The World Cup went on to become the most attended one in FIFA age group history, crossing China's attendance of 1,230,976 in 1985 and Colombia's U20 record attendance of 1,309,929 in 2011. One would think that India, had indeed, arrived.
The organizers had done their bit by working round the clock to deliver to the world, the best World Cup they could. The fans most certainly did their bits. They didn't even disappoint the organizers as they gave up on sleep, trying to get their hands on tickets when a freak weather change in Guwahati caused a semi-final to be shifted to Kolkata with a notice of 48 hours.
So what went so wrong that the Kerala Cricket Association did not have any hesitation before announcing that the Jawaharlal Nehru Stadium, which acted as one of the six hosts for the World Cup, would be dug up in order to host one single ODI match later on this year?

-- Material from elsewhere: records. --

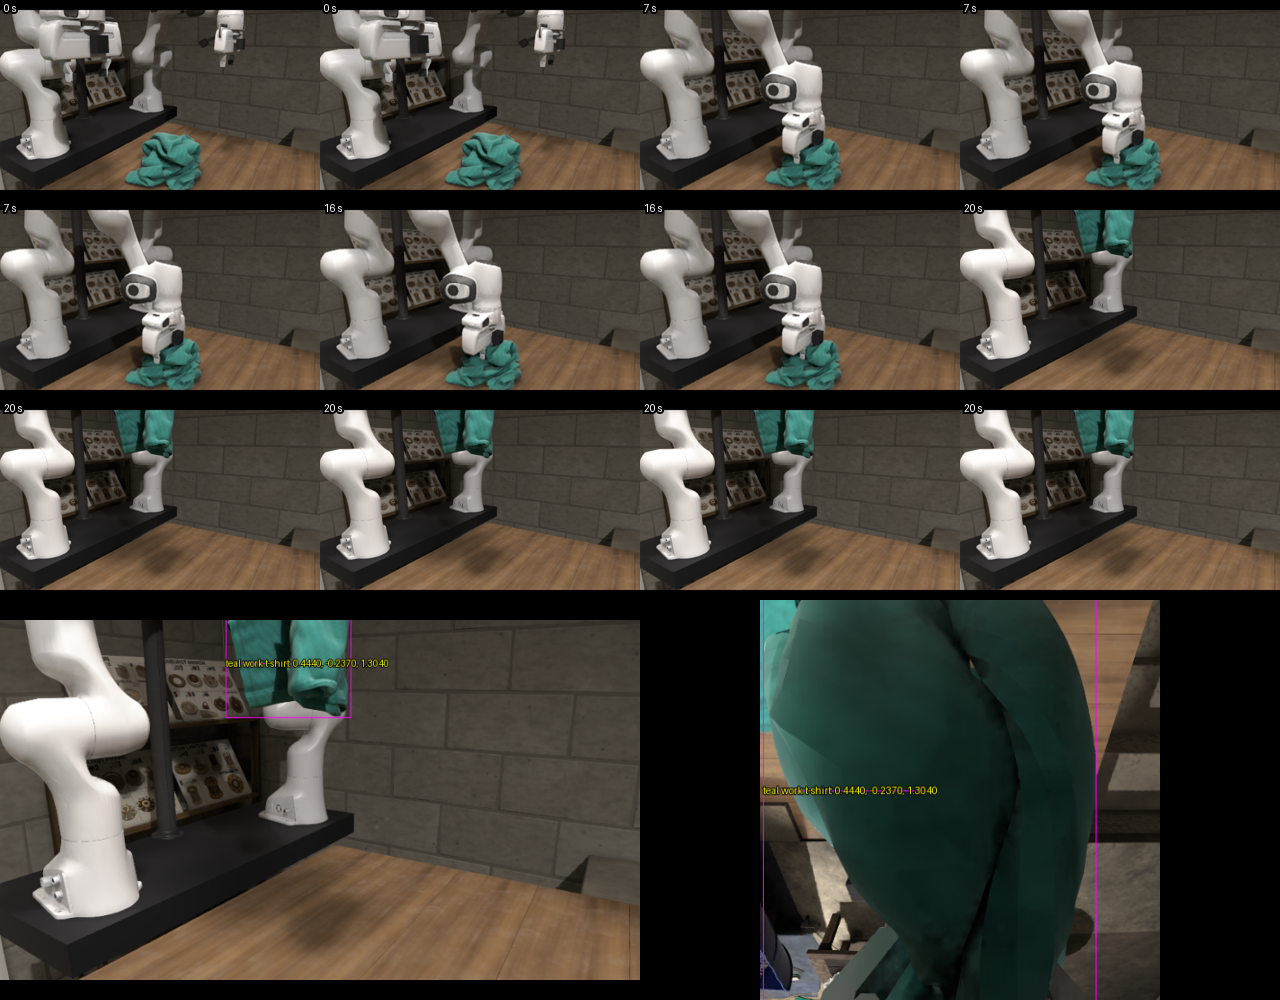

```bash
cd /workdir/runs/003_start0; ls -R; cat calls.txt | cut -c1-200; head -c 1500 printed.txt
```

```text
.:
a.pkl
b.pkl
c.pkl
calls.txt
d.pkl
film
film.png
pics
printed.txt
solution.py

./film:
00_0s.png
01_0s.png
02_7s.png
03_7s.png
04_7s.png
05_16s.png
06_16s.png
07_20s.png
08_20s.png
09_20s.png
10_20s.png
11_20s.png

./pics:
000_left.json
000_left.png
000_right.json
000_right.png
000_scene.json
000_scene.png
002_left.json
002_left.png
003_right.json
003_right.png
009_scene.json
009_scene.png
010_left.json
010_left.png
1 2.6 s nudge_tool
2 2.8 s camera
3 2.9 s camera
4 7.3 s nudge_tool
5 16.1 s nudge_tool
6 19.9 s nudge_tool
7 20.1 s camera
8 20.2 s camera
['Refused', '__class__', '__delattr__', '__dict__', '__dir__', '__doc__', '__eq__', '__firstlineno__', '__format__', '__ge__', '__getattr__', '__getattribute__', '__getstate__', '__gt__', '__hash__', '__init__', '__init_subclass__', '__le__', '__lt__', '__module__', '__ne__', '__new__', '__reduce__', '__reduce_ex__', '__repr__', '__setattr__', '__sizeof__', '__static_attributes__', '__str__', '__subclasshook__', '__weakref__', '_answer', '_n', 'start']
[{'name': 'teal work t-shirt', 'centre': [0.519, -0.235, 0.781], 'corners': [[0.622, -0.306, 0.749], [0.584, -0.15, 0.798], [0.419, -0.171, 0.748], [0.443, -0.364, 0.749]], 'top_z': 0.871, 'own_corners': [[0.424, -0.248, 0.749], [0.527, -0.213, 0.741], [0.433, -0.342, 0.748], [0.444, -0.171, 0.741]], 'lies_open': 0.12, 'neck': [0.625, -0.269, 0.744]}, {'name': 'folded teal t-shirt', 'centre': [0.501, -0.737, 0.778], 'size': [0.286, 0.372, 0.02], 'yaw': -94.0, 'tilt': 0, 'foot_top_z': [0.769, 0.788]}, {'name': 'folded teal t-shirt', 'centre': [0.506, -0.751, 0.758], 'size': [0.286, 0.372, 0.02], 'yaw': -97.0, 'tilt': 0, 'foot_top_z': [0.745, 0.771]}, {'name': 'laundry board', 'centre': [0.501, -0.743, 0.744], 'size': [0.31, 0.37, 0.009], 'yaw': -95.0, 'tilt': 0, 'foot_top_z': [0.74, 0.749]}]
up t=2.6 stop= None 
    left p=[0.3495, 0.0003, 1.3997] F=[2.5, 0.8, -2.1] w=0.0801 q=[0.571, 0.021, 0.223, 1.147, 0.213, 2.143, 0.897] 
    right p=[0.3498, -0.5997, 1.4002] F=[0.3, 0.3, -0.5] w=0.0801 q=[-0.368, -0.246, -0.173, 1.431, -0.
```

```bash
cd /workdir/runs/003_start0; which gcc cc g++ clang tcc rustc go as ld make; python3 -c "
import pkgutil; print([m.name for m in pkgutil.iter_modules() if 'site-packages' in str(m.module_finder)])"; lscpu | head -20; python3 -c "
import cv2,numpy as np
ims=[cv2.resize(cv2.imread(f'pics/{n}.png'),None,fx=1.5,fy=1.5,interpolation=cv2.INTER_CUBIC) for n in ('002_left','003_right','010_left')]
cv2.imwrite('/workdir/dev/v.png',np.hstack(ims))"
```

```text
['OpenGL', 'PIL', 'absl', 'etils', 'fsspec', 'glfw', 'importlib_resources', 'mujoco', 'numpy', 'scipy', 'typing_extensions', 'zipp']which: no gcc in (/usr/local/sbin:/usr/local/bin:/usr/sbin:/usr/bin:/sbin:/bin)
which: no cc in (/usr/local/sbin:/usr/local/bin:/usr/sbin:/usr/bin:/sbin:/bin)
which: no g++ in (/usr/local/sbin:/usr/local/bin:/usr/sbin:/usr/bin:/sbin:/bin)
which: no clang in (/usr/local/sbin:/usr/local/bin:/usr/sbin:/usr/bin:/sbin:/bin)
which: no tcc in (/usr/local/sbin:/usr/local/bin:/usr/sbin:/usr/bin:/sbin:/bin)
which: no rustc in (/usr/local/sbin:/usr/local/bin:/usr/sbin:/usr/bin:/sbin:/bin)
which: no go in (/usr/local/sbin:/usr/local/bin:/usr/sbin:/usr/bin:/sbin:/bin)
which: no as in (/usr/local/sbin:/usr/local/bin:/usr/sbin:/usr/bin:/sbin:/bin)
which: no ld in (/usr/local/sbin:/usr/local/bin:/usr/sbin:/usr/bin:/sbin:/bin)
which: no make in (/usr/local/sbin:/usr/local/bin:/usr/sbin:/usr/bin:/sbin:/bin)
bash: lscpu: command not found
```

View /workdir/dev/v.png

For the past four seasons, The JLN Stadium was also serving as the home ground of ISL team Kerala Blasters and has one of the highest recorded ISL attendance of 61,323 spectators.
In the past, this stadium, locally known as the Kaloor Stadium served as the venue of the Nehru Cup in 1997 where India vs. Iraq pulled a crowd of over 1,00,000. That was also the first tournament that the venue ever held.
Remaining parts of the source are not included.